Hmm. Baunya enak, kata Mita di dalam hati.
Mita memeluk tubuh suaminya dan menempelkan hidungnya ke ketiak suaminya. Mita pun tidur dengan nyenyak.
Pukul empat subuh Hisyam terbangun dari tidurnya. Ia hendak pergi ke kamar mandi namun ia sulit untuk bangun karena Mita memeluknya dengan erat.

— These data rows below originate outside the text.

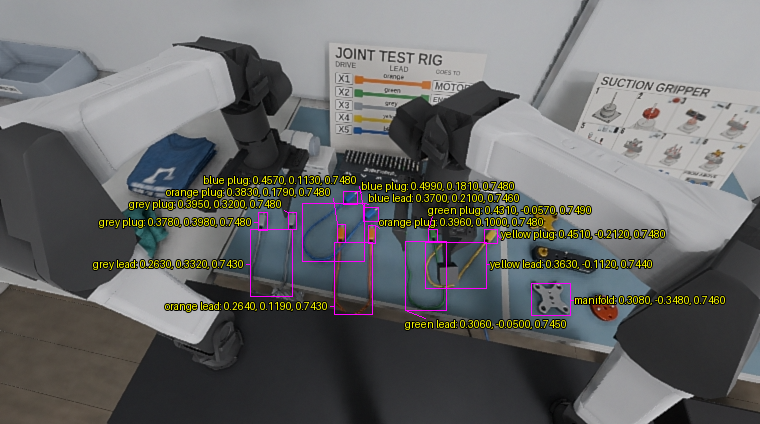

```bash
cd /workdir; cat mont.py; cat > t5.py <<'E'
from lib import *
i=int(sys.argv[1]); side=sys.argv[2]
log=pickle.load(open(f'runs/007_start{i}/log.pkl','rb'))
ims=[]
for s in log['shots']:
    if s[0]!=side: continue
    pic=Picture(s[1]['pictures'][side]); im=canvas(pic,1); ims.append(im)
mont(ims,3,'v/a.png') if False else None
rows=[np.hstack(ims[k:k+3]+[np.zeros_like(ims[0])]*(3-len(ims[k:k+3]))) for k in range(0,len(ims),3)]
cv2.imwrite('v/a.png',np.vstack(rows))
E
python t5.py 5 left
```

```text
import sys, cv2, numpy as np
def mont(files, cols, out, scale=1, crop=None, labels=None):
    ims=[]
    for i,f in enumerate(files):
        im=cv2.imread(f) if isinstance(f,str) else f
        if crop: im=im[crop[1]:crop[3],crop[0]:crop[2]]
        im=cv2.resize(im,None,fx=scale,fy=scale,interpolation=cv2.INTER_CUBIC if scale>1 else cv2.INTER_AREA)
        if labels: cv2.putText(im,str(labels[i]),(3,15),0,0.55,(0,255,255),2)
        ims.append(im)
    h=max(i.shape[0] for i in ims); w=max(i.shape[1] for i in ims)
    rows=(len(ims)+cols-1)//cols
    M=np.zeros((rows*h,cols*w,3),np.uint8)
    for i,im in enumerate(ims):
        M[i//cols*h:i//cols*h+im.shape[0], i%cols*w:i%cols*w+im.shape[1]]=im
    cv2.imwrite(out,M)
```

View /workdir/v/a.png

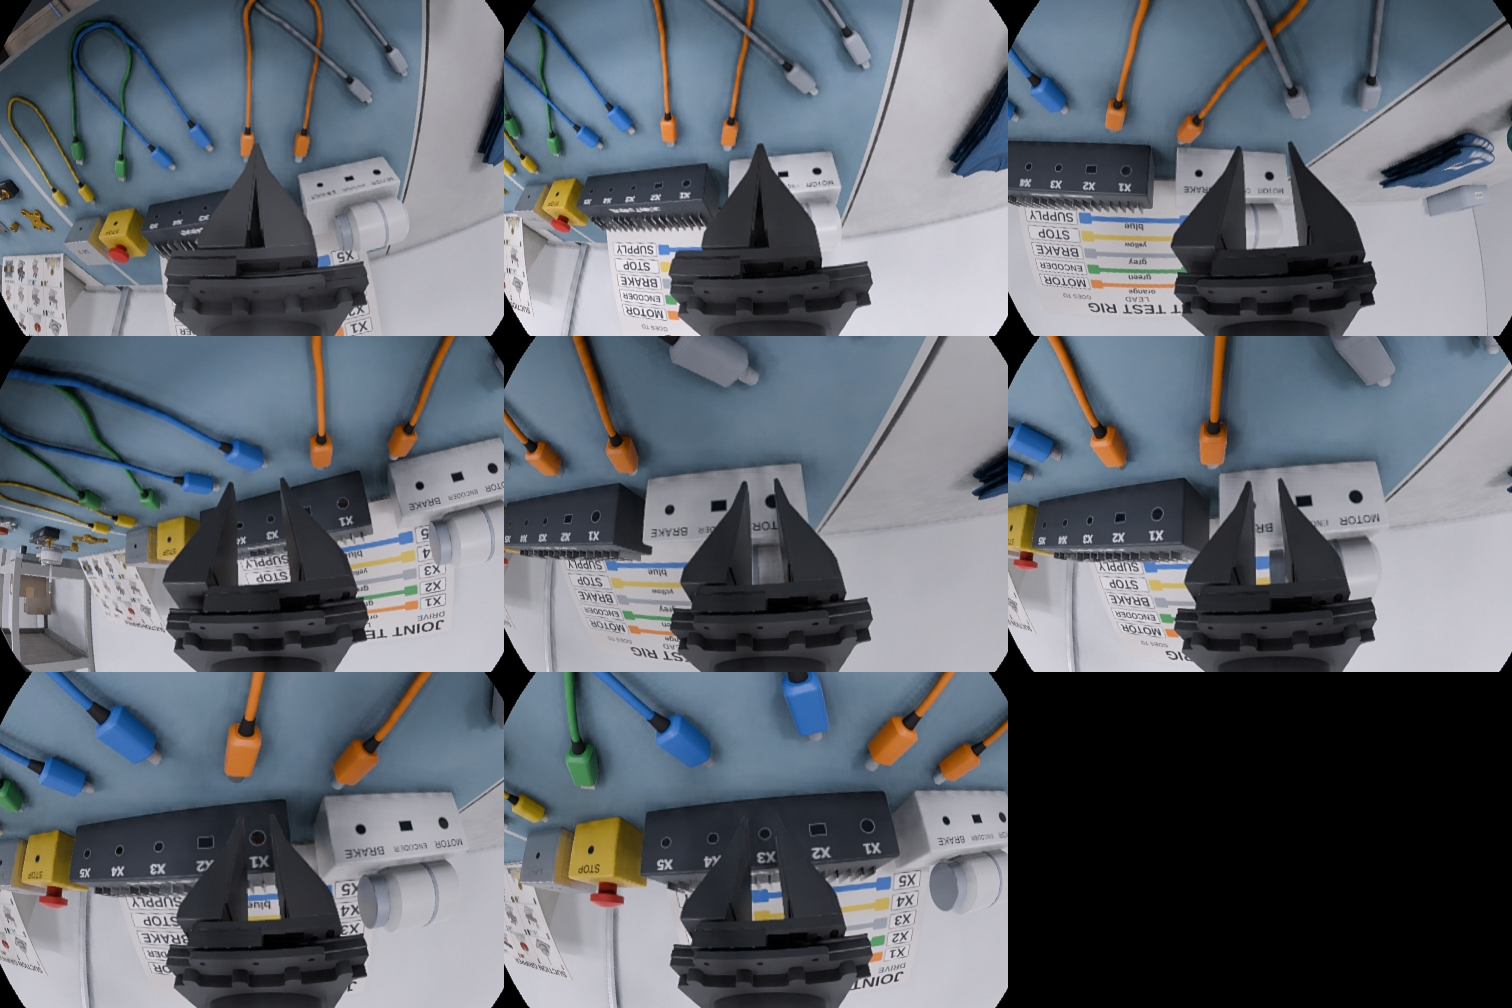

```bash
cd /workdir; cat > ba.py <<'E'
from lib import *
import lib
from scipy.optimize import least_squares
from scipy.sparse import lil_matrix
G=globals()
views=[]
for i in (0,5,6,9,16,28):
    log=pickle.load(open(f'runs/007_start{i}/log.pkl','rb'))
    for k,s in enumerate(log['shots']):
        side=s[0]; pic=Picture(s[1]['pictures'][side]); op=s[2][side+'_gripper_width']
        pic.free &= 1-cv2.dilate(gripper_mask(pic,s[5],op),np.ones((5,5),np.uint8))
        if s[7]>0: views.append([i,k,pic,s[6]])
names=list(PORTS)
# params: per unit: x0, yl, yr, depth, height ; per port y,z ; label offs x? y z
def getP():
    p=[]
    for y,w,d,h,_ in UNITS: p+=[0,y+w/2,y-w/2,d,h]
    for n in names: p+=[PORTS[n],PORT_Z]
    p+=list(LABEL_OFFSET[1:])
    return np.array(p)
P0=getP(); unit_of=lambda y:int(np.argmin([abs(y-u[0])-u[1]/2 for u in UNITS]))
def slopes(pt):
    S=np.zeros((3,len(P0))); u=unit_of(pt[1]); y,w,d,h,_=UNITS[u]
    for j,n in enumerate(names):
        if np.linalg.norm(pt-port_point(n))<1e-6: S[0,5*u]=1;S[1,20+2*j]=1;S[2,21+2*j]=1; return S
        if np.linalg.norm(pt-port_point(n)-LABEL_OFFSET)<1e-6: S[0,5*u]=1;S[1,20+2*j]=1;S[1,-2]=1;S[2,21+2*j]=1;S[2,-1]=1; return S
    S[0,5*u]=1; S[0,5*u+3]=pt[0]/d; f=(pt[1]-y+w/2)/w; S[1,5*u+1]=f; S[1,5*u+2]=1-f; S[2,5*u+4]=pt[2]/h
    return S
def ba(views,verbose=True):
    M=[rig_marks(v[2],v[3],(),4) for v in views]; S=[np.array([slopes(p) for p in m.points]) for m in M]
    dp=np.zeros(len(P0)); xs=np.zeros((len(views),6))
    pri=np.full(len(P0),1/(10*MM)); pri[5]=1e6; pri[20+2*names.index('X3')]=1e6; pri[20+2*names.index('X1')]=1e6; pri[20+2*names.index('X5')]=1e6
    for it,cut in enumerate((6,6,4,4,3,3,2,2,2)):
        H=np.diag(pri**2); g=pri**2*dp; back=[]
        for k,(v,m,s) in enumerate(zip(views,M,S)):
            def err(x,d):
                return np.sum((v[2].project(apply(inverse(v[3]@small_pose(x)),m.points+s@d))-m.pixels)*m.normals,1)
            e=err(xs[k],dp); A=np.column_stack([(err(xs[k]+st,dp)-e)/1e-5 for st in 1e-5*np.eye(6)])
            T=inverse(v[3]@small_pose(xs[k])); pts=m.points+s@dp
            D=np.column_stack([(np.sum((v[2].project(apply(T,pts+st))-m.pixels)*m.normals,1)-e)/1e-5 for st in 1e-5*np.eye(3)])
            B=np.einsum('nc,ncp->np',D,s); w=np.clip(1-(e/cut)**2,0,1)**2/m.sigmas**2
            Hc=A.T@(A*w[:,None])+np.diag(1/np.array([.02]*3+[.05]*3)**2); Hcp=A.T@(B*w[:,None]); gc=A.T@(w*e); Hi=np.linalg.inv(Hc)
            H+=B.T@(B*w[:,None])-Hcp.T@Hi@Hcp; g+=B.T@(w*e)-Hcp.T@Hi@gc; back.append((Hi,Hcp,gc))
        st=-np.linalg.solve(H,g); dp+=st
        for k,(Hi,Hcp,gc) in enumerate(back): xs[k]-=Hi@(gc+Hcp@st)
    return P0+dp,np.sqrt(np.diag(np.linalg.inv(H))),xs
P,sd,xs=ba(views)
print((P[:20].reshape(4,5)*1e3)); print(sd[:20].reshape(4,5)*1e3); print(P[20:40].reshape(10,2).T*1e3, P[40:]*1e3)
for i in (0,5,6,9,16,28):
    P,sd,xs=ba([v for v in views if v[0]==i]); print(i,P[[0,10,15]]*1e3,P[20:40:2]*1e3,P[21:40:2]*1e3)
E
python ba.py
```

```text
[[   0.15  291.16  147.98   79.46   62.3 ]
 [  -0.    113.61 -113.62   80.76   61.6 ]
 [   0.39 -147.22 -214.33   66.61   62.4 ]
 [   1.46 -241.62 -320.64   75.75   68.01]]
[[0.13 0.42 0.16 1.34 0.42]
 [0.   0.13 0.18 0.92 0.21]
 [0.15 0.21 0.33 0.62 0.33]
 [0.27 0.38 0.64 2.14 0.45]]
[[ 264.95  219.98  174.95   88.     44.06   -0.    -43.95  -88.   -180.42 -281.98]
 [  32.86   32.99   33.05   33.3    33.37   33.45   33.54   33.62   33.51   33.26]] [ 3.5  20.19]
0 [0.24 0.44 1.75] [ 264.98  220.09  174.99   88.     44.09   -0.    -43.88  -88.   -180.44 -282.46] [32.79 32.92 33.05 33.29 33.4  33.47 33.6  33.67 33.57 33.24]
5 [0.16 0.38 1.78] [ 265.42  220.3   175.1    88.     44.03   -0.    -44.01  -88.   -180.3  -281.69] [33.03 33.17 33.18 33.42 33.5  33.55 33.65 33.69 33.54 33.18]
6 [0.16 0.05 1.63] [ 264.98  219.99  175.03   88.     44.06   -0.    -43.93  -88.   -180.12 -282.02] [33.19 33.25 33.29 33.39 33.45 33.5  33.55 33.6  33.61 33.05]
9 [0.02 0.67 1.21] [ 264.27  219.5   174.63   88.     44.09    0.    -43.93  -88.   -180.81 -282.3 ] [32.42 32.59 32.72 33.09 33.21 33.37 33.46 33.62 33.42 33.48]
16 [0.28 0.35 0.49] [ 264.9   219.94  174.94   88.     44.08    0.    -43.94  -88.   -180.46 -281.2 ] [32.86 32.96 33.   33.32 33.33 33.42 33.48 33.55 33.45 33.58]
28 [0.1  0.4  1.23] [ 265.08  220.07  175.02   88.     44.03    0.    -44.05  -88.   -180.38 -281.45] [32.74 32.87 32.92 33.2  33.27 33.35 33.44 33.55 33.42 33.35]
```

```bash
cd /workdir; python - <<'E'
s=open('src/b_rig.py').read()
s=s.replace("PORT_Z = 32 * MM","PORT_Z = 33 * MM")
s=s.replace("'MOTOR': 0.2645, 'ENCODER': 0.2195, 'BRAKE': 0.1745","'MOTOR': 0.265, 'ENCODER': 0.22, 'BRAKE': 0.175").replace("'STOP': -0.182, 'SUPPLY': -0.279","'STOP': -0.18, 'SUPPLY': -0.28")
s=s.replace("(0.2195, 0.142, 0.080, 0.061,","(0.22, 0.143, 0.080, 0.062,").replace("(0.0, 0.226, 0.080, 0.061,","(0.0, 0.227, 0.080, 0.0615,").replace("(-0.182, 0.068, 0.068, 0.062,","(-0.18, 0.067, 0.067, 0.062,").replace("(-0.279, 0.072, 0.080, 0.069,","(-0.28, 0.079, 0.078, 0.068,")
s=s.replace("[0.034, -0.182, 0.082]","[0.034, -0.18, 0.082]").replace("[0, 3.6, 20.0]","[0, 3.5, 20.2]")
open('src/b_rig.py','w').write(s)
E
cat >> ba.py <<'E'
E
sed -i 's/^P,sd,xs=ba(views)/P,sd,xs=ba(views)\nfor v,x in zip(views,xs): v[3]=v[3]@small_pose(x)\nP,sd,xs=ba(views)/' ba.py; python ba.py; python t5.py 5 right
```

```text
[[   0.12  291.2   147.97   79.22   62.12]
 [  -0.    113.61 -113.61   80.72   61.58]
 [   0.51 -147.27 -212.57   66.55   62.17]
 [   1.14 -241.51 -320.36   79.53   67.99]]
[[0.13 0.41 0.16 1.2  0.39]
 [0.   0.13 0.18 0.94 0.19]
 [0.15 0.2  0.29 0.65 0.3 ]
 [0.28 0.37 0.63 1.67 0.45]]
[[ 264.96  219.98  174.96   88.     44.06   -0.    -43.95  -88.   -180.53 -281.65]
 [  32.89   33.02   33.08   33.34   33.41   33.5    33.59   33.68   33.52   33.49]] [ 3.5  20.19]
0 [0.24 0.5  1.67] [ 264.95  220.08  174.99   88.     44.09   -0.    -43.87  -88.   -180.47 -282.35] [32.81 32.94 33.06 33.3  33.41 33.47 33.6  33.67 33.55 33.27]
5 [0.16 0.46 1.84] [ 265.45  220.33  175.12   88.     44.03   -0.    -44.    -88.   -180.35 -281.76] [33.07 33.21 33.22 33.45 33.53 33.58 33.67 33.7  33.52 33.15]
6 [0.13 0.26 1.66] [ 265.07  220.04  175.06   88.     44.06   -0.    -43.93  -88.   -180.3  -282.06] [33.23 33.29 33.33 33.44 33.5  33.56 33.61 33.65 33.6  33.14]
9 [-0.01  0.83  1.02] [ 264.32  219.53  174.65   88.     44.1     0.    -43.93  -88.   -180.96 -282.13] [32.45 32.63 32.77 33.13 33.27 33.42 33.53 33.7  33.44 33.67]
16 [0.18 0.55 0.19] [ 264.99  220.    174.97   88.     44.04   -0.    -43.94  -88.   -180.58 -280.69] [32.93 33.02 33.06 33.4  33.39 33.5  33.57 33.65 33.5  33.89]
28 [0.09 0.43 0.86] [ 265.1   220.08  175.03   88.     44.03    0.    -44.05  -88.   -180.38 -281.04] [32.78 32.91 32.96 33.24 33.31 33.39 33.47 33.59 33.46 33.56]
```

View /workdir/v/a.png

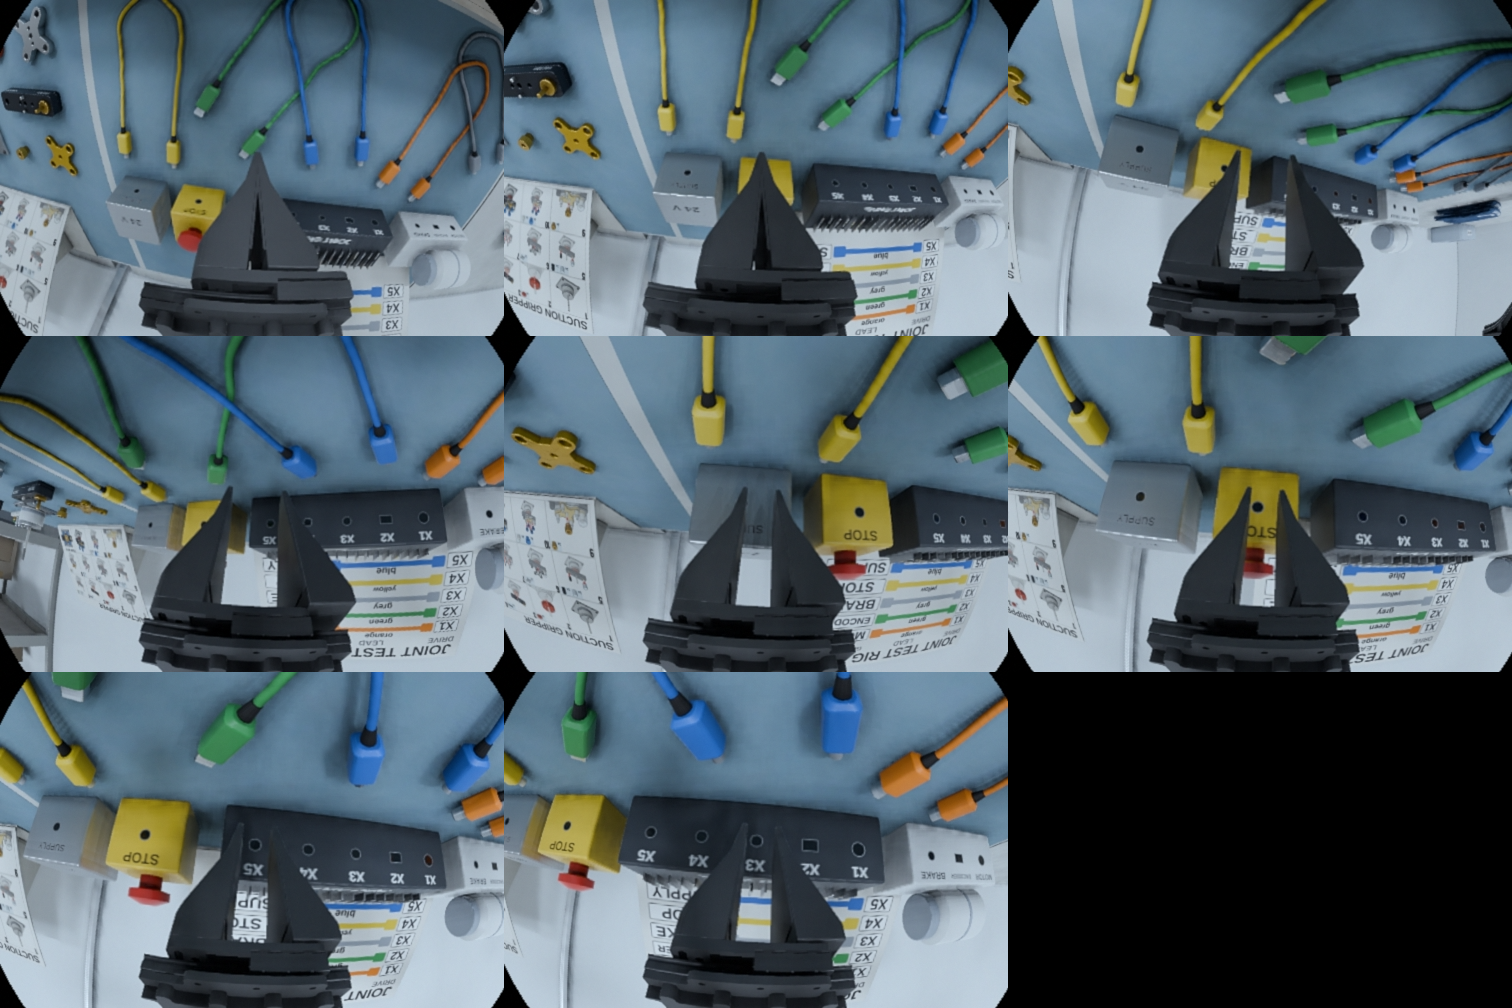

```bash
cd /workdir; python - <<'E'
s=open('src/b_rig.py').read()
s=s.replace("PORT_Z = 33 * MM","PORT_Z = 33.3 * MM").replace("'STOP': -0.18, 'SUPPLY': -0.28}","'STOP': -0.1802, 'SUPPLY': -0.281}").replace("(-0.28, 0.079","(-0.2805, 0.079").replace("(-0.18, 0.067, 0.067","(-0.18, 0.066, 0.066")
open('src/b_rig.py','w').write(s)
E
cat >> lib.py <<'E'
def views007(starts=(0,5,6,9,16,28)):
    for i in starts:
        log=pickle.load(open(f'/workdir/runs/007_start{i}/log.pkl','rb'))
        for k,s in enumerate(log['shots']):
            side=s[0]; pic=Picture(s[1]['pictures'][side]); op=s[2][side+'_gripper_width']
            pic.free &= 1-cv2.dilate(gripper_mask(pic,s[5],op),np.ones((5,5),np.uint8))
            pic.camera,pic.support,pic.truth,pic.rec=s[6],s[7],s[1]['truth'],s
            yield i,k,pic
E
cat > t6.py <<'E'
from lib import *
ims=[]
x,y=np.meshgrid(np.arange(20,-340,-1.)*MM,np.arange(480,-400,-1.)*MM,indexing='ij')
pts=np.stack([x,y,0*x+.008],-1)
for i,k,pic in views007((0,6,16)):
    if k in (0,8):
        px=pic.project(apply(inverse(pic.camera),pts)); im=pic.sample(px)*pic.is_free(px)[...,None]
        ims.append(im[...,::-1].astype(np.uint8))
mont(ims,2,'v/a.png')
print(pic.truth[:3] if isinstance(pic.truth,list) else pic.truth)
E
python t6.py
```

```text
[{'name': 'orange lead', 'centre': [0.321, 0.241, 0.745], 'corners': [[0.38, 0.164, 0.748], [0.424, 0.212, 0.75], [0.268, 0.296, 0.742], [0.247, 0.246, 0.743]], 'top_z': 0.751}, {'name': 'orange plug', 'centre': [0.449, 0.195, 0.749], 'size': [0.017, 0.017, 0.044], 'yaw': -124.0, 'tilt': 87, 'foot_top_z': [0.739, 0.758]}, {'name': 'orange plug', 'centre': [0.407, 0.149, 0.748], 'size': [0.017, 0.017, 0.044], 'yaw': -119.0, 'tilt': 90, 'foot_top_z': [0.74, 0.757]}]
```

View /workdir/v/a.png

Hisyam berusaha untuk melepaskan tangan Mita namun sulit karena Mita memeluknya dengan erat.
Hisyam berusaha lagi untuk melepaskan pelukan Mita. “Hmh, Abang ngak boleh bangun!” kata Mita dengan mata terpejam.
“Abang mau ke kamar mandi, Mit,” ujar Hisyam.
Mita membuka matanya. “Tapi nanti balik lagi ke tempat tidur,” kata Mita.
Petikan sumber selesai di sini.